This was a case that frustrated law enforcement and the public alike because while it appeared that detectives had “solved” the case, physical evidence was nonexistent, and it all came down to the testimony of a convicted felon, Darrel Wilson, who testified that Sauerbry admitted to him in 2007 or 2008 that he had killed Shipp, then cut up her body and put it in trash bags.

It was a damn shame years before charges and trial occurred, too, because Shipp was an innocent victim. She was going door to door doing market research work in Independence when she disappeared, just vanished. It was pure luck that fisherman found her skull several years later in a body of water. Without that discovery, it is unlikely the state would have been able to charge  Sauerbry.

By that time, Sauerbry had already established himself as a craftier-than-usual criminal, having killed someone in 1998 and managing to avoid prosecution until 2012. It was after that conviction (for which, thankfully, he is serving life without parole) that the Jackson County prosecutor’s office charged him with Shipp’s murder.

I had a little history with this case because I was bureau chief in Independence in 2005 and 2006 — my last stand at The Star — when the crime was still fresh in everyone’s mind but little progress was being made on building a case. I remember there was a prime suspect — Sauerbry, the last known person to see her — but nothing solid tying him to the murder.

…It’s difficult to convict a defendant on the testimony of someone — anyone — who says the offender confessed to him or her.

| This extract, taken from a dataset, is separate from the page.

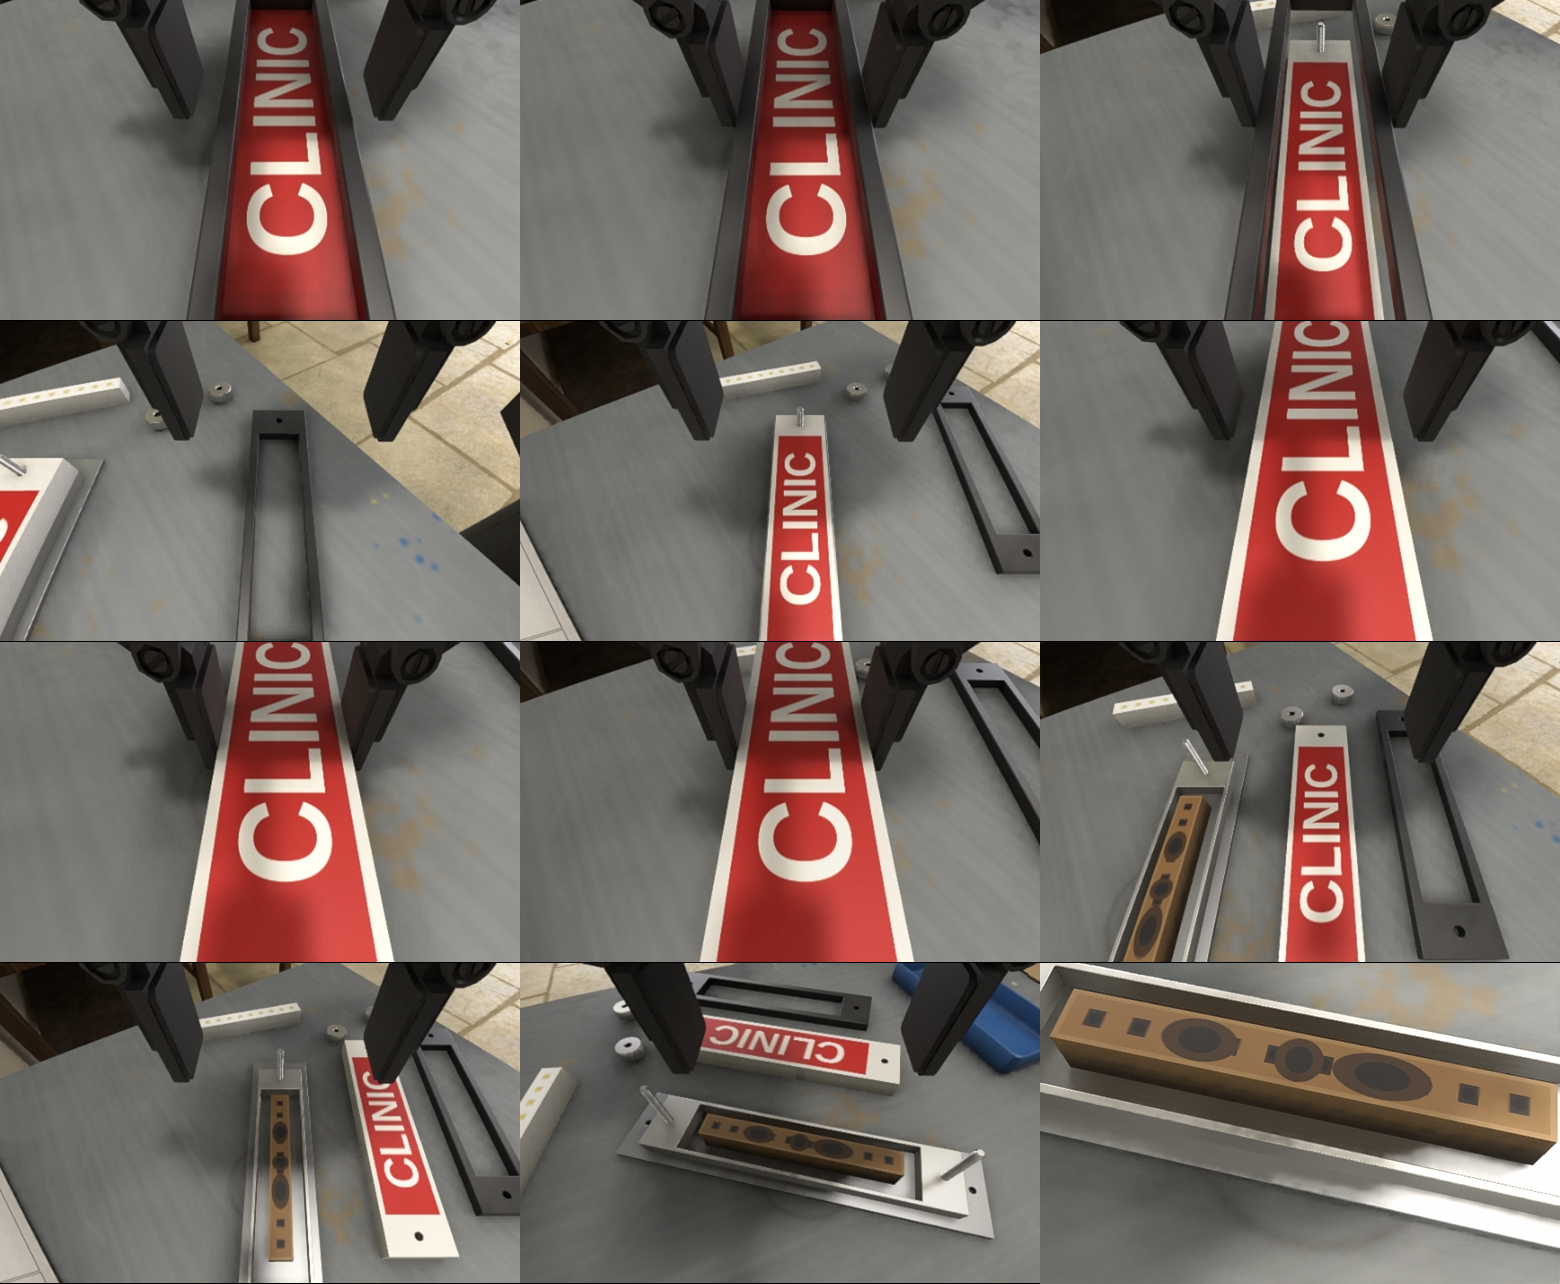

An added problem for prosecutors was that Wilson didn’t come forward after his conversation with Sauerbry. Apparently he just wanted the whole thing to go away. His incriminating story didn’t surface until detectives contacted him.

Still, I thought there was a good chance of gaining a conviction because of the forcefulness of Wilson’s testimony, as well as the details of his conversation with Sauerbry as the two of them were looking for dates online. At trial, when the defense attorney pressured Wilson about inconsistencies in his statements, he picked up a deposition transcript in front of him, threw it down and declared: “By God, he killed that woman. He chopped her up and put her in garbage bags.”

That reminded me of a story a former assistant prosecutor told me in the 1970s about a case he had back then, when I was covering the Jackson County Courthouse. The prosecutor, Jim Speck, said his key witness, when pressed about his eyewitness identification of the defendant, sat in the witness box and said: “It was him then, it was him today, and it will be him 20 years from now.”

That’s the kind of statement — like Wilson’s — that gets a jury’s attention.

Unfortunately, it wasn’t enough to hold Sauerbry accountable for Summer Shipp’s senseless killing.

The only solace, as a said, is he’s in prison for life.

Finally, congratulations to Summer Shipp’s daughter Brandy for pushing relentlessly for justice for her mother. If it weren’t for her efforts, the case might have drifted into the ether.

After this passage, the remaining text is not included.